Opinion
280 A.D. 273 113 N.Y.S.2d 616 HARRIS J. GRISTON, Respondent, v. EDWARD M. ROSENFIELD, Appellant. Supreme Court of New York, First Department. June 18, 1952
APPEAL from an order of the Supreme Court at Special Term (STEUER, J.), entered January 25, 1952, in New York County, which denied a motion by defendant for summary judgment dismissing the complaint under rule 113 of the Rules of Civil Practice.
COUNSEL
Mitchell Salem Fisher of counsel (Mendel Zucker and Sol Deutsch with him on the brief; Deutschs&sZucker, attorneys), for appellant.

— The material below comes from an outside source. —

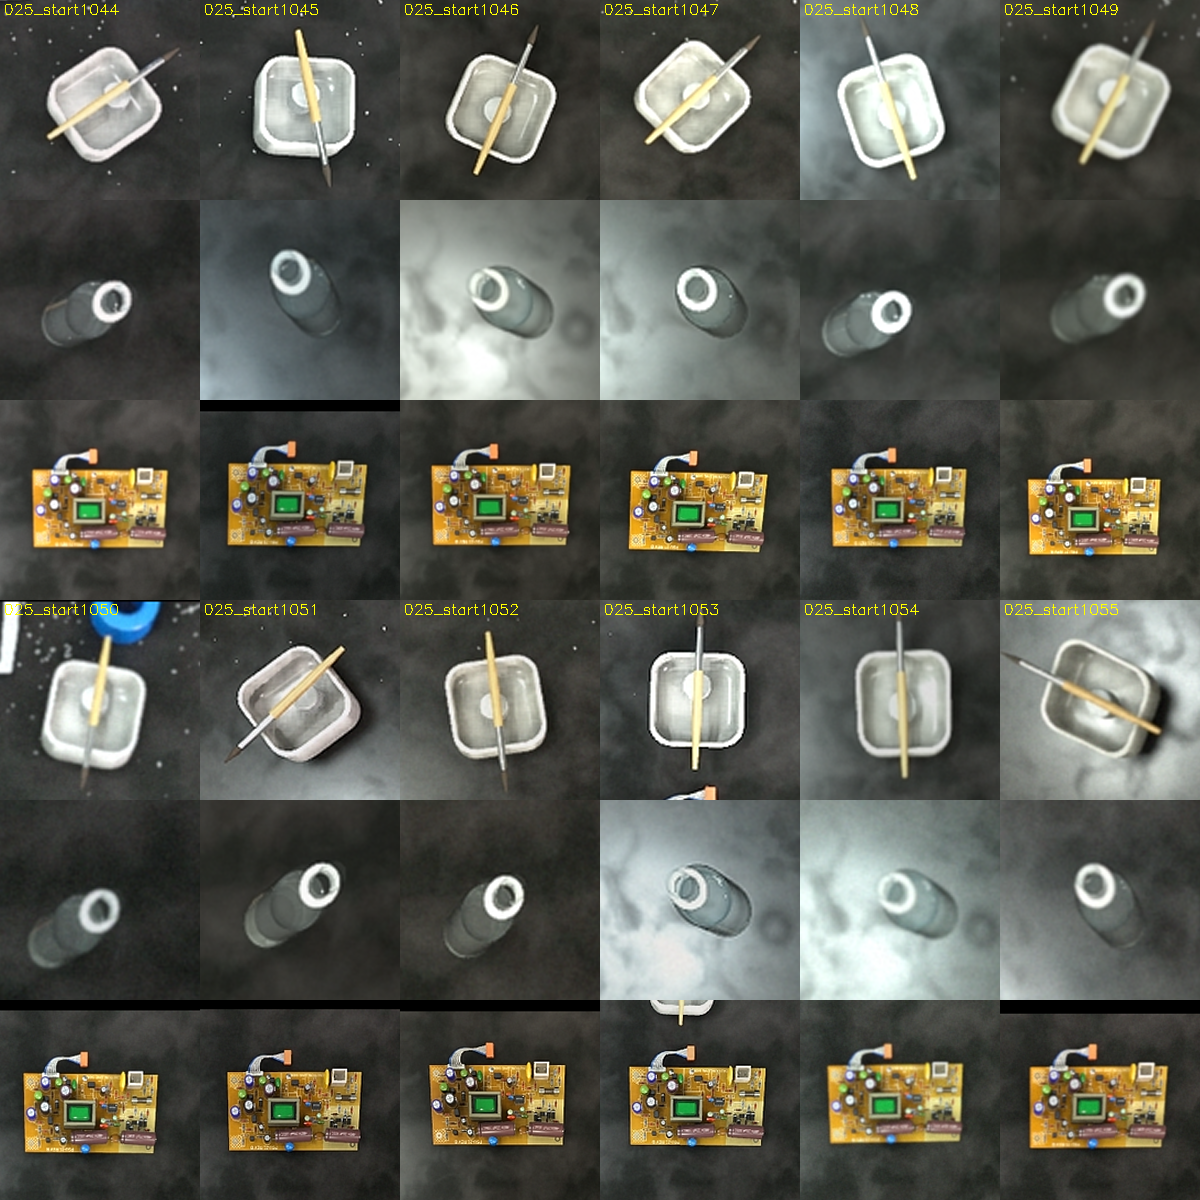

Harris Jay Griston of counsel (David Gerhardt, attorney), for respondent.
Per Curiam.
This is an action by an attorney against a husband for the value of legal services rendered to a wife in a proceeding to obtain custody of a child. The complaint alleges that the defendant caused the wife to leave their home and detained the child, requiring the wife to institute a habeas corpus proceeding, in which plaintiff represented the wife. The theory of the present action is that the services to the wife in the habeas corpus proceeding were a necessary for which defendant is obligated to pay.
The wife instituted a separation action against the husband shortly after the institution of the custody proceeding and in the final determination of that action it was held that the wife was not justified in leaving the marital home. It follows that the habeas corpus proceeding was not justified and that the rendition of legal services to the wife in that proceeding was not a necessary for which defendant may be held responsible (Weidlich v. Richards, 276 A.D. 383).
The order appealed from should be reversed, with $20 costs and disbursements to appellant, and defendant's motion for summary judgment granted.
PECK, P. J., COHN, VAN VOORHIS and BERGAN, JJ., concur.
Order unanimously reversed, with $20 costs and disbursements to appellant, and the motion for summary judgment dismissing the complaint granted, and judgment is directed to be entered dismissing the complaint herein, with costs to defendant.